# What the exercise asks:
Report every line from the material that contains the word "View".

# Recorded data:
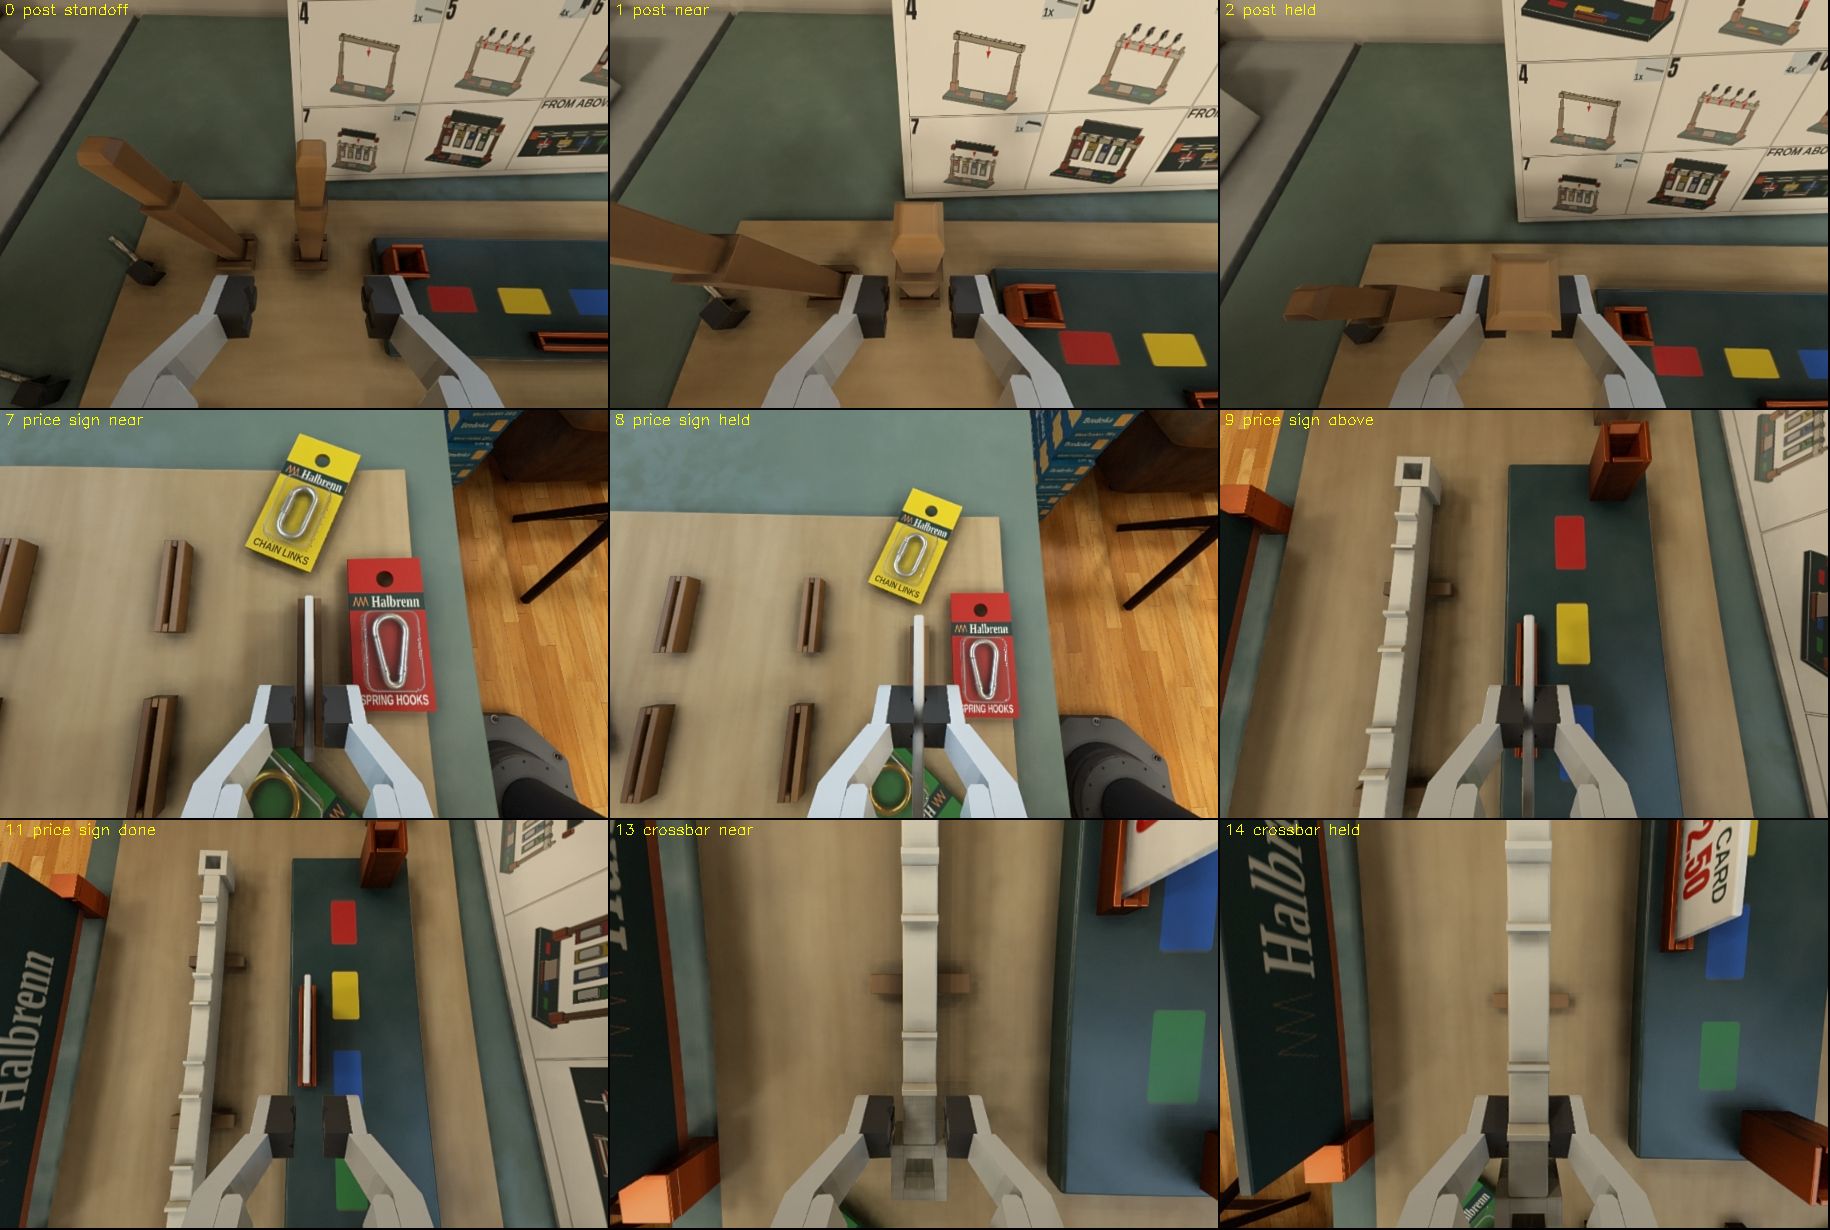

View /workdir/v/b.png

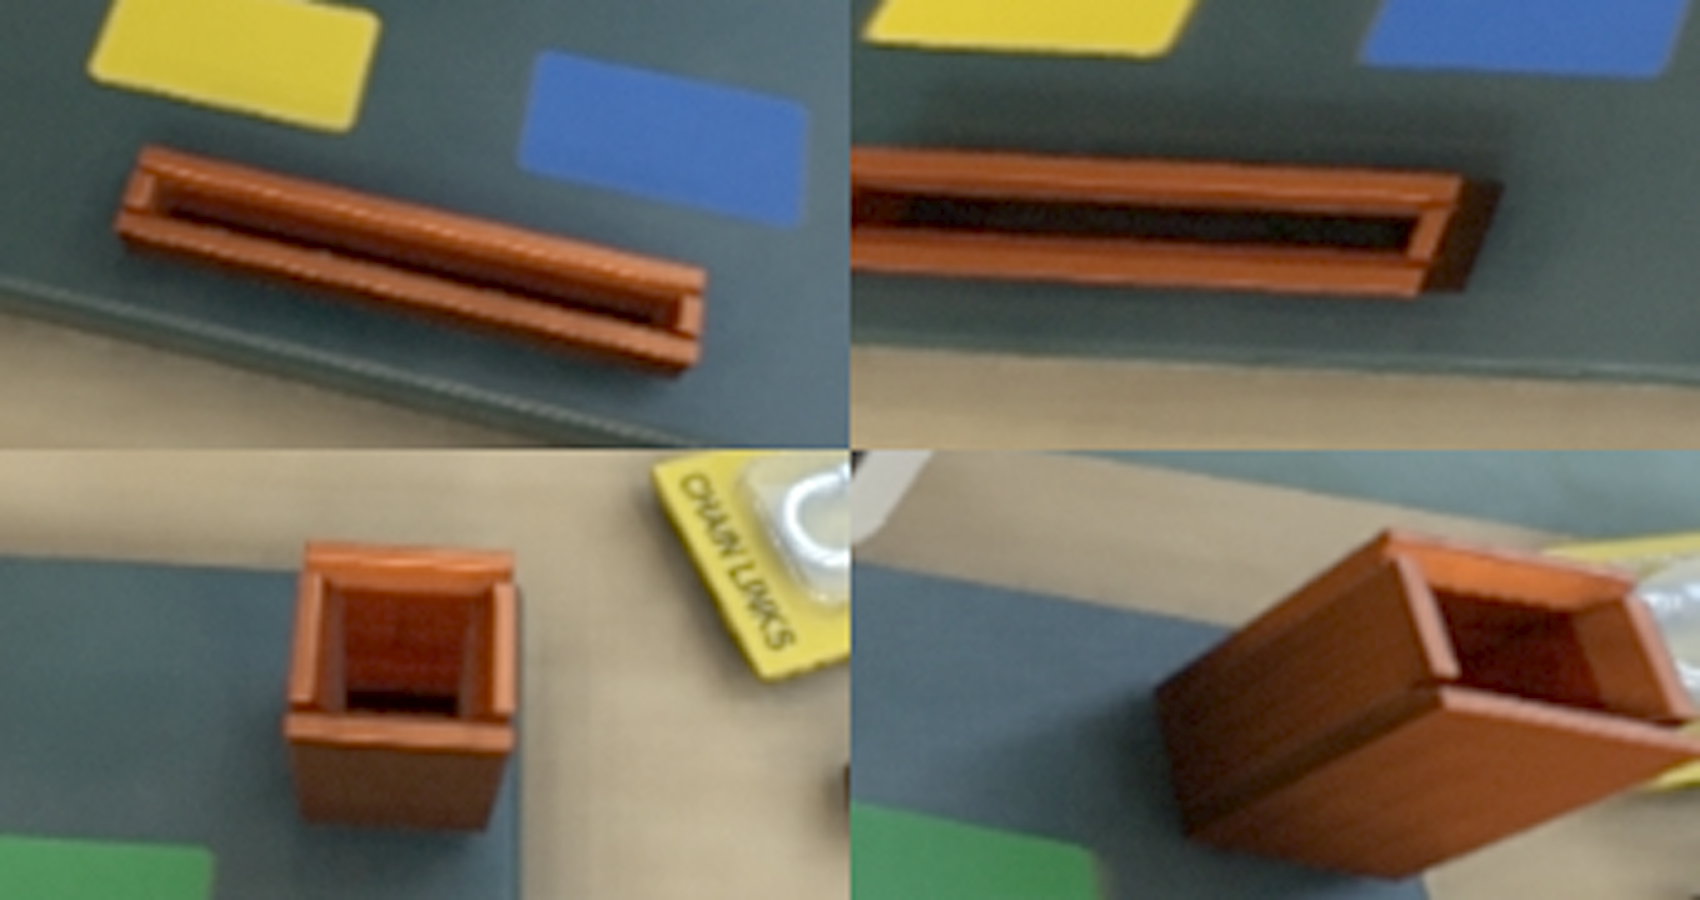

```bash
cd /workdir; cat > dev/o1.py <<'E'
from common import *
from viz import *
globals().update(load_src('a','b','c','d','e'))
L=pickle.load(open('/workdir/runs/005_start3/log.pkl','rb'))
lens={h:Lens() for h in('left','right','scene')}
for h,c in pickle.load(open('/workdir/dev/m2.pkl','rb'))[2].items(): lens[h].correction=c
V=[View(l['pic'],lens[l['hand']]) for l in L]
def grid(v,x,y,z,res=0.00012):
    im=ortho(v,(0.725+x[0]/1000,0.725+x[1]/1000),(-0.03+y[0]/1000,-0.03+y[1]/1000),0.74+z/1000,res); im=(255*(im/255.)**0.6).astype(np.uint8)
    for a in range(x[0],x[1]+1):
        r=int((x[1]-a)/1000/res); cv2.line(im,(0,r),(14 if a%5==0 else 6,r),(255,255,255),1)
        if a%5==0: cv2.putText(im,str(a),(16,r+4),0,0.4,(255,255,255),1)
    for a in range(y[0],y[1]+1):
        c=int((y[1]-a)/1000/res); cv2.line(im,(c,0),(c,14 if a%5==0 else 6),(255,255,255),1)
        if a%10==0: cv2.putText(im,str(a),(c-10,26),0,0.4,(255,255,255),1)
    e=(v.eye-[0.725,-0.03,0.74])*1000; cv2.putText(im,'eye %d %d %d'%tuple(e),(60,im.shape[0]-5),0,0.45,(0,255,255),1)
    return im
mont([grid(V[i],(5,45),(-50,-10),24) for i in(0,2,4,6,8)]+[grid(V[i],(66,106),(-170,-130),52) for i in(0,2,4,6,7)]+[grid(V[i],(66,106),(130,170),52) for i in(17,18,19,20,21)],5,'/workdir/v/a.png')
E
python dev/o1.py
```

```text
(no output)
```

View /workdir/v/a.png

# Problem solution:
View /workdir/v/b.png
V=[View(l['pic'],lens[l['hand']]) for l in L]
View /workdir/v/a.png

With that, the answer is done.